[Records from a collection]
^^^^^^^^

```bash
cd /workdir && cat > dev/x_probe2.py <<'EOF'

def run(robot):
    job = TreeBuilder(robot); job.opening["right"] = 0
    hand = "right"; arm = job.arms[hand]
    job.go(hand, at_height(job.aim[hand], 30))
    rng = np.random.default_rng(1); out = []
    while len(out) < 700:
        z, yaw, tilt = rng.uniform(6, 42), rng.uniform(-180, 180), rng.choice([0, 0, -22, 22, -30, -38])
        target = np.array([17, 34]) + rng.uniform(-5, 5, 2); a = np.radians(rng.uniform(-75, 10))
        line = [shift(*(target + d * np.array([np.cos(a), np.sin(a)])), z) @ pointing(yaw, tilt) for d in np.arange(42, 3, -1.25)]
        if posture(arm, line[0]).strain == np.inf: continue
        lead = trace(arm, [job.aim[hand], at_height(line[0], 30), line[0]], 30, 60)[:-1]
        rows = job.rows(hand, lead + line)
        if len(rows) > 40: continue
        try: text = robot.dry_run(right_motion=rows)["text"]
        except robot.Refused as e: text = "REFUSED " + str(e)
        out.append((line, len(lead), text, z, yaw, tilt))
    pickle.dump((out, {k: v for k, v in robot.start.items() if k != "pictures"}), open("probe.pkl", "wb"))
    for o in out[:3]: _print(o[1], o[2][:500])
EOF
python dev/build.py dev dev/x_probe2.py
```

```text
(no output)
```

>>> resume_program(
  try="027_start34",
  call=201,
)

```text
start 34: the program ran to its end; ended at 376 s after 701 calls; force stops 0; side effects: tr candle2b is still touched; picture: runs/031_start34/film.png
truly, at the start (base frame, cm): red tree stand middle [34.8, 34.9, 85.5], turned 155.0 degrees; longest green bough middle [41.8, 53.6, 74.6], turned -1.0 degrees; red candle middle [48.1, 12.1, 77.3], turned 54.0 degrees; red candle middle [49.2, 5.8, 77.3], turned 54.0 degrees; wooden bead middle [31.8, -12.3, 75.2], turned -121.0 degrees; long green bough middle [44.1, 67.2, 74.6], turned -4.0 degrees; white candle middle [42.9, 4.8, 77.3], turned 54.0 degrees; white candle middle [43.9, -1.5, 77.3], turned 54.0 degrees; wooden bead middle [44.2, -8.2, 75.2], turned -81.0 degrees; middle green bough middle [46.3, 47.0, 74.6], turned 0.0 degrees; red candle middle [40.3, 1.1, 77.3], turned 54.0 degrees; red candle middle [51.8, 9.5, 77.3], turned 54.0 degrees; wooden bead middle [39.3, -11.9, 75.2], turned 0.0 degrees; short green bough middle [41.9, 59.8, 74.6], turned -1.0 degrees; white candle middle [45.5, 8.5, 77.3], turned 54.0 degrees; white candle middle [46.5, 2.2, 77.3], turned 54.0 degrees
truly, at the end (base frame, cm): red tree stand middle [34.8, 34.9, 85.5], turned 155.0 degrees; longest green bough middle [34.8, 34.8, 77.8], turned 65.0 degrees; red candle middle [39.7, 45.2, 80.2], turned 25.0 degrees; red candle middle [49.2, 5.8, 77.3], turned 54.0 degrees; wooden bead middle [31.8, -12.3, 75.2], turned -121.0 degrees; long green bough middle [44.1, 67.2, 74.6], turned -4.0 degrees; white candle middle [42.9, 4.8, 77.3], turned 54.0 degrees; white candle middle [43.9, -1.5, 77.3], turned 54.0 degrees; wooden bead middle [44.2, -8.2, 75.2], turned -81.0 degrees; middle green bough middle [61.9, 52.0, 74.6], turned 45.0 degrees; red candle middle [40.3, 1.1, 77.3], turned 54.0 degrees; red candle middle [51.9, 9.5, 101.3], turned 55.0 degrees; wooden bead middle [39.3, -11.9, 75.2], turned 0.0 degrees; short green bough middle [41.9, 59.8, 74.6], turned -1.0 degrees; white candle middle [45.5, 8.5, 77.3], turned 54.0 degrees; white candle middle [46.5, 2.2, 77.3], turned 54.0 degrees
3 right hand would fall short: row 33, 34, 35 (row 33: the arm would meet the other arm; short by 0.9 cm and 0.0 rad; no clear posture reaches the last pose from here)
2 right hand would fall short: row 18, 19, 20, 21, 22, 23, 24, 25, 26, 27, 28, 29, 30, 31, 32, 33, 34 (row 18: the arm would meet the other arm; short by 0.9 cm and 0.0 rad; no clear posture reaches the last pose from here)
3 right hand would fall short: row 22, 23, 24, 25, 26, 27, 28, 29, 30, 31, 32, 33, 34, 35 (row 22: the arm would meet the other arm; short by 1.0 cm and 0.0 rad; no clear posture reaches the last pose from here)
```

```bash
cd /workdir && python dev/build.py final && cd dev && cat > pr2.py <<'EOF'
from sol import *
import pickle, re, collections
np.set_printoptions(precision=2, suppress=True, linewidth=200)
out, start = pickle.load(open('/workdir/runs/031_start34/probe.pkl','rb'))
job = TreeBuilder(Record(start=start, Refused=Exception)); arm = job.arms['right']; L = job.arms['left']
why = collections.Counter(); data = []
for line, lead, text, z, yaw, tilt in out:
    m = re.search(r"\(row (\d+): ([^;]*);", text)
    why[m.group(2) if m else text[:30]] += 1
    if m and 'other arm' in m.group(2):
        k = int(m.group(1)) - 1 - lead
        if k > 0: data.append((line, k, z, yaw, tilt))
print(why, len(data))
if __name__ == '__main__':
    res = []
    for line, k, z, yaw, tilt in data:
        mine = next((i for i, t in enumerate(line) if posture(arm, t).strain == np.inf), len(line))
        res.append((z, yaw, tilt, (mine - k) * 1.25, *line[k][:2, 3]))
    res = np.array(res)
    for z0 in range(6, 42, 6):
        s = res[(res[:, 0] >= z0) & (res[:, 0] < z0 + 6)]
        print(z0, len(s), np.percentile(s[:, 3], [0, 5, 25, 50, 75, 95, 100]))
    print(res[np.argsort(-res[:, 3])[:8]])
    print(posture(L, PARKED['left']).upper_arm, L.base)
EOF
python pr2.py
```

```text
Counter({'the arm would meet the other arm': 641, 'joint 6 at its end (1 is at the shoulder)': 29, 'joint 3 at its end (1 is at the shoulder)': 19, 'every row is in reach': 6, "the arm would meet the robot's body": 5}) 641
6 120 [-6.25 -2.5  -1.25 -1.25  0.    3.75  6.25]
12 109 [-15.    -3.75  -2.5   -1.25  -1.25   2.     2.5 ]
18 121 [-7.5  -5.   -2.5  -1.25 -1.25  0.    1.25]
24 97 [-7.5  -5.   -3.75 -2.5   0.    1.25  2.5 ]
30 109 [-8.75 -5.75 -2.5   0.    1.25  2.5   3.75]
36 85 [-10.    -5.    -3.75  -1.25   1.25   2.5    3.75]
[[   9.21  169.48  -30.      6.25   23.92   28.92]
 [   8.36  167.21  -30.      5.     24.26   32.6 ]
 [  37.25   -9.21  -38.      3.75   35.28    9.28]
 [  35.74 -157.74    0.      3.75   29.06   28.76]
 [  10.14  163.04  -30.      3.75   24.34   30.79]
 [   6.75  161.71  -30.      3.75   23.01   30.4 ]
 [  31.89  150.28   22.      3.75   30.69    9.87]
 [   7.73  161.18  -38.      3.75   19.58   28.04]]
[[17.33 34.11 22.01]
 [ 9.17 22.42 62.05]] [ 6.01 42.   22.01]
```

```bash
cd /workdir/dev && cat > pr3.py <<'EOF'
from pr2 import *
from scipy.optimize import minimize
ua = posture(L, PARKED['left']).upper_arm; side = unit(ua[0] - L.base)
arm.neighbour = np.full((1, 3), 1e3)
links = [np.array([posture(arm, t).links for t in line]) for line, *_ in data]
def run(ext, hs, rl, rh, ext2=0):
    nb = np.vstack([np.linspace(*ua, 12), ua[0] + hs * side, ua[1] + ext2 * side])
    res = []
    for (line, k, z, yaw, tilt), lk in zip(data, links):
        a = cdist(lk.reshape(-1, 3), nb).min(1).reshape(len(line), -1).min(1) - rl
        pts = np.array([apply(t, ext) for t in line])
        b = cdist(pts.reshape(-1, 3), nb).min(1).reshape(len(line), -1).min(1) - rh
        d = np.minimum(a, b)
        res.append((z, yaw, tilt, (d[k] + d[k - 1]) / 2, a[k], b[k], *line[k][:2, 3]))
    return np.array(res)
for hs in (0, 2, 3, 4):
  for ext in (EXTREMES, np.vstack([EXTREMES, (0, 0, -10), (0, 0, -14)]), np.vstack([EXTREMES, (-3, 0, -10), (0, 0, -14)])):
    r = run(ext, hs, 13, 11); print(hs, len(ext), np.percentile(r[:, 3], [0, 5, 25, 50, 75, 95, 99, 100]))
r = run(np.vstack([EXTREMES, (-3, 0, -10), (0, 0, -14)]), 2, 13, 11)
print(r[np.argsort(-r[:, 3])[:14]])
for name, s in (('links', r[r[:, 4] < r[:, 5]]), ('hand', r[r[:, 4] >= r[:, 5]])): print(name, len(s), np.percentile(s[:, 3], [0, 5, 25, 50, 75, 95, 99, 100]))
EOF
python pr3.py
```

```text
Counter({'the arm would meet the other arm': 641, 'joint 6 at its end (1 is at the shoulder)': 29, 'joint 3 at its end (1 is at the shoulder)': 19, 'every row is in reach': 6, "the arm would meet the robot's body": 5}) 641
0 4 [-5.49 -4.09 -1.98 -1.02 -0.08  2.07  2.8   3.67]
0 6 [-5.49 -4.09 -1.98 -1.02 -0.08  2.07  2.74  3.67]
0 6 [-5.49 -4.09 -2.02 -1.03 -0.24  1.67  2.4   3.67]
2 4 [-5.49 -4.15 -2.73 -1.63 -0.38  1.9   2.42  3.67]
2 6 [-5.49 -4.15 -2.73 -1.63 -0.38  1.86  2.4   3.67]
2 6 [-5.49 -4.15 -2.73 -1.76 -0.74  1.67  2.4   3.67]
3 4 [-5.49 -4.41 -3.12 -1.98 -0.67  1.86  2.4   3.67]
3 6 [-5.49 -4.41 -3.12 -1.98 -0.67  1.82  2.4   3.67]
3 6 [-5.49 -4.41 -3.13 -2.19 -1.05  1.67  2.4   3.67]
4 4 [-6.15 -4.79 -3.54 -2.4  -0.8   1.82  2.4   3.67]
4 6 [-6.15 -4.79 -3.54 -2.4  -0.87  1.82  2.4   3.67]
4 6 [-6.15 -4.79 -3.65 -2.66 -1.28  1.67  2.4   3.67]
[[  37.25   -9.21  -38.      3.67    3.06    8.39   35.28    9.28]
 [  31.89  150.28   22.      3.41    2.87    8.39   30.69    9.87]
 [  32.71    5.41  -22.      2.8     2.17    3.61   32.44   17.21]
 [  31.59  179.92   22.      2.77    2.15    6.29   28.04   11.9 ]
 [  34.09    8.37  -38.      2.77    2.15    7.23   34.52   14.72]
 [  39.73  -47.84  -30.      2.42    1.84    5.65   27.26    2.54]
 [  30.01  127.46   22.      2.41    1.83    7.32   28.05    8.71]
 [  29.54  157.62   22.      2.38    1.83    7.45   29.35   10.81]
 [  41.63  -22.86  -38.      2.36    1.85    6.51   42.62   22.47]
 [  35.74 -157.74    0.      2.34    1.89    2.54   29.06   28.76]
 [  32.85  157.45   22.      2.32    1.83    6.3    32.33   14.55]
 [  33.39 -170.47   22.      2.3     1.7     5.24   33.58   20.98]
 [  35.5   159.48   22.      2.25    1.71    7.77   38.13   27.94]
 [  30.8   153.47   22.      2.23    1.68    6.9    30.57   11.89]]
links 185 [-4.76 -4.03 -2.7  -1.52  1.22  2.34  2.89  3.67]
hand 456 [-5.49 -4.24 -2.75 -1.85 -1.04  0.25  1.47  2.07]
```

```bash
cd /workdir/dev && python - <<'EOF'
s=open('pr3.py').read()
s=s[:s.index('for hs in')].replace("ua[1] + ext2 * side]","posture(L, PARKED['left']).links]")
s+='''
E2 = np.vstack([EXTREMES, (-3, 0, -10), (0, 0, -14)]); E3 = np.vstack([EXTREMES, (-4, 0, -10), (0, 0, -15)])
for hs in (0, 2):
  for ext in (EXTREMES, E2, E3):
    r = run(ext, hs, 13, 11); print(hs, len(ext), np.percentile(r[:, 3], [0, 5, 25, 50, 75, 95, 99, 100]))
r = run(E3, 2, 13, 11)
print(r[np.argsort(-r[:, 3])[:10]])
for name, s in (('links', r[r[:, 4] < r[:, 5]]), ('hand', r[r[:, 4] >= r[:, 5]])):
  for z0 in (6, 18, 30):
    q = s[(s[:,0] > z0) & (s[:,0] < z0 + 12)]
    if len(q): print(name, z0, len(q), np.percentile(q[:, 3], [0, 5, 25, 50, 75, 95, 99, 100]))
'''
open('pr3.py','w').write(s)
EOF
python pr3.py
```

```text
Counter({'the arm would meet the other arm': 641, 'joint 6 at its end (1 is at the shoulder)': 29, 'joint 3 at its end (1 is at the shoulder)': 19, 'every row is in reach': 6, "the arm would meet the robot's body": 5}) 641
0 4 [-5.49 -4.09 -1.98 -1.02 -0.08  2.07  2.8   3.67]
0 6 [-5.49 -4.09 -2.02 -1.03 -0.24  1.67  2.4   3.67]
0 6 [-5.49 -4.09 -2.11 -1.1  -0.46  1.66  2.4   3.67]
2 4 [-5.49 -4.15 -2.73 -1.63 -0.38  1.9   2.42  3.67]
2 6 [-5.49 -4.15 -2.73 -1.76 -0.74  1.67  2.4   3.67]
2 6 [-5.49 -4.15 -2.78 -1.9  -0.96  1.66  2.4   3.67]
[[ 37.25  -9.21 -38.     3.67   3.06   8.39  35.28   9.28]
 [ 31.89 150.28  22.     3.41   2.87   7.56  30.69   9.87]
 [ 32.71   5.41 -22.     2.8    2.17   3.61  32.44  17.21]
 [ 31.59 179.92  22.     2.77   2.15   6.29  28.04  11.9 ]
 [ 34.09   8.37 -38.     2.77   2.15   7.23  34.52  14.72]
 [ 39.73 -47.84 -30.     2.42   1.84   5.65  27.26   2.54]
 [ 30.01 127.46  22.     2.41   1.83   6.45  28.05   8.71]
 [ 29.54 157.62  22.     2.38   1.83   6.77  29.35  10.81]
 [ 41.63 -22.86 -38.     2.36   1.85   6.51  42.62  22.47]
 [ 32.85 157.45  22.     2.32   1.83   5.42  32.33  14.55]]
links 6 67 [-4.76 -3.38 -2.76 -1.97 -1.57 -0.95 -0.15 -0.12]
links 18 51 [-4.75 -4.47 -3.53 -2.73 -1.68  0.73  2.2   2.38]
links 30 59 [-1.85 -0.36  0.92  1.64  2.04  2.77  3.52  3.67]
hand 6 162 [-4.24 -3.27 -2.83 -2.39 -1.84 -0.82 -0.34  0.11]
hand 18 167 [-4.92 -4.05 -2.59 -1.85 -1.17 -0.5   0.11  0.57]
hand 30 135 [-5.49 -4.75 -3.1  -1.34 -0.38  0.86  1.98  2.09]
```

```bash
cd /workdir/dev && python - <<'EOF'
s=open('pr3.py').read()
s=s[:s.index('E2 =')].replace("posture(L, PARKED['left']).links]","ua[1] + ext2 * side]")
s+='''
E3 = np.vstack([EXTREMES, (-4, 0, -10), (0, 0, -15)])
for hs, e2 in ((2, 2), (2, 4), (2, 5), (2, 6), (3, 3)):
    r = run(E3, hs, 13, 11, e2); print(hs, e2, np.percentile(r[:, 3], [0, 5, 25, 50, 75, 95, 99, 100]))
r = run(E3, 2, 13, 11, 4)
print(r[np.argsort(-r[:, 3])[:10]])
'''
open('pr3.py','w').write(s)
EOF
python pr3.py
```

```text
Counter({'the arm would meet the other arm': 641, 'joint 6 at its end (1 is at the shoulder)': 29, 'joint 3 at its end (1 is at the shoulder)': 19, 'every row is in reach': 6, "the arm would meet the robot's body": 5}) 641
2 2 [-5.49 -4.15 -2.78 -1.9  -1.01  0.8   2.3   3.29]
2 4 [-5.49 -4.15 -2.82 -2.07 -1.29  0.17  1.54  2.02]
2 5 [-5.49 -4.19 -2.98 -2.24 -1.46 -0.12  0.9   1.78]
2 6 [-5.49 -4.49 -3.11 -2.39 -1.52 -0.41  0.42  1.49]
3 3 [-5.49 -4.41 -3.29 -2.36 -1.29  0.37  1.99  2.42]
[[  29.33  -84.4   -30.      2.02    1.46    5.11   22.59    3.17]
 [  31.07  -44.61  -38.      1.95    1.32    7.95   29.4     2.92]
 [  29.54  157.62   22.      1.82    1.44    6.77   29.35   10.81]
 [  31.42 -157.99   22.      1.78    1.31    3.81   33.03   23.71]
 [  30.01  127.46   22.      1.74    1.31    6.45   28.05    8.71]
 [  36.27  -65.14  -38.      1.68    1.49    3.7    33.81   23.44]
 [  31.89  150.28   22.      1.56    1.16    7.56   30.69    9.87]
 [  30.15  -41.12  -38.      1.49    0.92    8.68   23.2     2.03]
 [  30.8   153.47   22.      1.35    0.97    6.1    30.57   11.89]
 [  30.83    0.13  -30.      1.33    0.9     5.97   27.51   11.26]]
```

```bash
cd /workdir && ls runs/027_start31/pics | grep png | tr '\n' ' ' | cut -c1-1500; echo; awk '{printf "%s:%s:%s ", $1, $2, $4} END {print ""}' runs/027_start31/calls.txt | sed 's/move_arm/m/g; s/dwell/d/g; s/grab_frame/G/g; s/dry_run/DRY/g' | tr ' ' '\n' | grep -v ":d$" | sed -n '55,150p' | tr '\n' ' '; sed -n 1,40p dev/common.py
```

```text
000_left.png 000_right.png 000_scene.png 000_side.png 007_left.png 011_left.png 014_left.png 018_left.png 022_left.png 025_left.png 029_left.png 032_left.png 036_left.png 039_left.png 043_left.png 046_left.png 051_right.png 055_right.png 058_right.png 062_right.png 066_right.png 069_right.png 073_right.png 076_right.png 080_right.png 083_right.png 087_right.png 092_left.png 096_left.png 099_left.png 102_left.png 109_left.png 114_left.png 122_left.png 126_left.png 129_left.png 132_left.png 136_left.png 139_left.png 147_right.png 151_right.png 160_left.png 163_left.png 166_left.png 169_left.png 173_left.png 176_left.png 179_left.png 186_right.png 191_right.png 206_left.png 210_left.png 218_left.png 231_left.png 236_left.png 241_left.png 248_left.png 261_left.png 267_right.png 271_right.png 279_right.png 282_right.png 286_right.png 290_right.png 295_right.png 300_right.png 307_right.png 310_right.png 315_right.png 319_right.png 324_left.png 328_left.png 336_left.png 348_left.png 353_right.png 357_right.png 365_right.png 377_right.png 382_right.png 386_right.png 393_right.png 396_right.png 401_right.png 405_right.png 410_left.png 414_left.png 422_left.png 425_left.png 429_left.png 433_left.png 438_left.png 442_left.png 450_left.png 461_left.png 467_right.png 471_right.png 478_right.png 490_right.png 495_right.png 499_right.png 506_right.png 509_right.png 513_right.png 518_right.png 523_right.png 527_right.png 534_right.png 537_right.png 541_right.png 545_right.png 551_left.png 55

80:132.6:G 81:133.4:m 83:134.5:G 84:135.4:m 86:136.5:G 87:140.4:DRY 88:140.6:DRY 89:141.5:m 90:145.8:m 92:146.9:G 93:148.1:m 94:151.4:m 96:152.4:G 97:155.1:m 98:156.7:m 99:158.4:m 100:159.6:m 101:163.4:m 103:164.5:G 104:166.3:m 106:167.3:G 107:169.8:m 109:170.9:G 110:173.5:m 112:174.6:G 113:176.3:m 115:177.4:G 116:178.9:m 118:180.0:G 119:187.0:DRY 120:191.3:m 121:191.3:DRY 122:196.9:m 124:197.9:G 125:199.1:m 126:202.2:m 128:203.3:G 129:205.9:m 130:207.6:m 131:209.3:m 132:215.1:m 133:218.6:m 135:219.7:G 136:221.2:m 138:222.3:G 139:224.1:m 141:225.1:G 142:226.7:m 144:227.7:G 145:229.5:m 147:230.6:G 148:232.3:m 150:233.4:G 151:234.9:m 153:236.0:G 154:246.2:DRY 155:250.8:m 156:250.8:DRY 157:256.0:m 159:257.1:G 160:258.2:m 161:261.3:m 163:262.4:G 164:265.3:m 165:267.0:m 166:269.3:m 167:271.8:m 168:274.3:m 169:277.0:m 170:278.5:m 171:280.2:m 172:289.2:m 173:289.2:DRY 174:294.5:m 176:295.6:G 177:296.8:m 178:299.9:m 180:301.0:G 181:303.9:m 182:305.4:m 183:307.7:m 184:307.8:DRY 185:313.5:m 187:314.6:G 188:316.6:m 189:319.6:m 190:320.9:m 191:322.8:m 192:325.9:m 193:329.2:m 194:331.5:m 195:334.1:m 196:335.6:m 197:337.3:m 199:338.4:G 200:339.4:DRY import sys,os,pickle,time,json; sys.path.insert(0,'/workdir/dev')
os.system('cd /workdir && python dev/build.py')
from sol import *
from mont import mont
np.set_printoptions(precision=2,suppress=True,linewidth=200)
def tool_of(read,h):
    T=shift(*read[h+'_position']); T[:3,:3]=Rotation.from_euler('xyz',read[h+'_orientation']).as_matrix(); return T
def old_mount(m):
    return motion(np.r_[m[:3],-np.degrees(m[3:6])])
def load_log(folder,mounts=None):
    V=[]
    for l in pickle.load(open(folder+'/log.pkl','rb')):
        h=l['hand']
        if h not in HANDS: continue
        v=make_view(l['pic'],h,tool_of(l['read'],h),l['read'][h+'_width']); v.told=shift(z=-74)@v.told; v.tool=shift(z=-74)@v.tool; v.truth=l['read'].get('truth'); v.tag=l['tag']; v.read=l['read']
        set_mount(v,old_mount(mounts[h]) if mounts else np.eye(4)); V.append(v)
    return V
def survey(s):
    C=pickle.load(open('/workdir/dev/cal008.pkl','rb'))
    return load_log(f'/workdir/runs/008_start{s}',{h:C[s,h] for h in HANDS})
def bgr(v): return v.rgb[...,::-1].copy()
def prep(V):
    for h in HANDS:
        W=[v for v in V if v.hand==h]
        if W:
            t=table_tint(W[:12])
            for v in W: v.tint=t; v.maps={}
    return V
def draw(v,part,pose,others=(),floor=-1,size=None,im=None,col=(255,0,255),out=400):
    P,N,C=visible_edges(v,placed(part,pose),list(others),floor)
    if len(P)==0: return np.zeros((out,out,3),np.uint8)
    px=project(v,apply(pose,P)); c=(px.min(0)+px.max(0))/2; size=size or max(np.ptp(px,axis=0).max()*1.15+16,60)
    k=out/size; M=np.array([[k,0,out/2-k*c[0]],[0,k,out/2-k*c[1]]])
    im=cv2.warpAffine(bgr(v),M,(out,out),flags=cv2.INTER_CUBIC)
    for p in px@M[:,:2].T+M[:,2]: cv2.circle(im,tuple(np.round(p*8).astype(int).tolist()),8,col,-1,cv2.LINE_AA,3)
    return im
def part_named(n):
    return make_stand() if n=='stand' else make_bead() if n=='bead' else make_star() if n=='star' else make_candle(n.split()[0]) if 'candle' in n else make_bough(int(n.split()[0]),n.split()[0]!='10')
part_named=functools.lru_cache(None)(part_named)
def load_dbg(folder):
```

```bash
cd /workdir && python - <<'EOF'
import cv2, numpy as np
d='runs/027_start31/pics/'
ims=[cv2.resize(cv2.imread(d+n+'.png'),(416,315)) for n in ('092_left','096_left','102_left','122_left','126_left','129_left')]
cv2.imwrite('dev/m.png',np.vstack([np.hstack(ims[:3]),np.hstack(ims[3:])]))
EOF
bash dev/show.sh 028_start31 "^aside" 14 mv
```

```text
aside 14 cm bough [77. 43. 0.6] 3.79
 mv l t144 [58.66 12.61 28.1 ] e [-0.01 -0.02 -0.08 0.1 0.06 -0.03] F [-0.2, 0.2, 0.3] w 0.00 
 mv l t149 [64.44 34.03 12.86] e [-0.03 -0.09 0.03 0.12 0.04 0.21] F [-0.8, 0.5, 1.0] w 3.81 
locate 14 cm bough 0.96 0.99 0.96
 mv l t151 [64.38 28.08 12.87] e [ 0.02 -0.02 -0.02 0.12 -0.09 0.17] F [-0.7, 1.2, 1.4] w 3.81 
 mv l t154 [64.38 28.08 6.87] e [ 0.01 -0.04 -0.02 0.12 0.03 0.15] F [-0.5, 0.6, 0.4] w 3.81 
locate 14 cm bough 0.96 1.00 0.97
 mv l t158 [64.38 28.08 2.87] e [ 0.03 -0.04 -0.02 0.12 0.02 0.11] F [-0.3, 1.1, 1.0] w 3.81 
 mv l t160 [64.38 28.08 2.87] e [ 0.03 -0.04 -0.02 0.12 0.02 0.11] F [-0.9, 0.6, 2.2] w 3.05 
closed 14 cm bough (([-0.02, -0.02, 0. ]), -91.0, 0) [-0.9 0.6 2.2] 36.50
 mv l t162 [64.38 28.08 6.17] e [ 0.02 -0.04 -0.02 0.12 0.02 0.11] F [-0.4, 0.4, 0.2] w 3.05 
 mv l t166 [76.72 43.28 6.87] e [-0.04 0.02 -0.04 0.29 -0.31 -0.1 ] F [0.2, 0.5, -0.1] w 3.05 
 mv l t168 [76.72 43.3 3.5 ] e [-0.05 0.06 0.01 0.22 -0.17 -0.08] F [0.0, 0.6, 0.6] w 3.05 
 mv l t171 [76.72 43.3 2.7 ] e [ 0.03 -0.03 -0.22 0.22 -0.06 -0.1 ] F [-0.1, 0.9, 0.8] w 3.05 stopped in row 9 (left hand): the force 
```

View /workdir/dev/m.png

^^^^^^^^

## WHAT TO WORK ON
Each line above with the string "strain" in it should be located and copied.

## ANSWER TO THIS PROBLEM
        if posture(arm, line[0]).strain == np.inf: continue
        mine = next((i for i, t in enumerate(line) if posture(arm, t).strain == np.inf), len(line))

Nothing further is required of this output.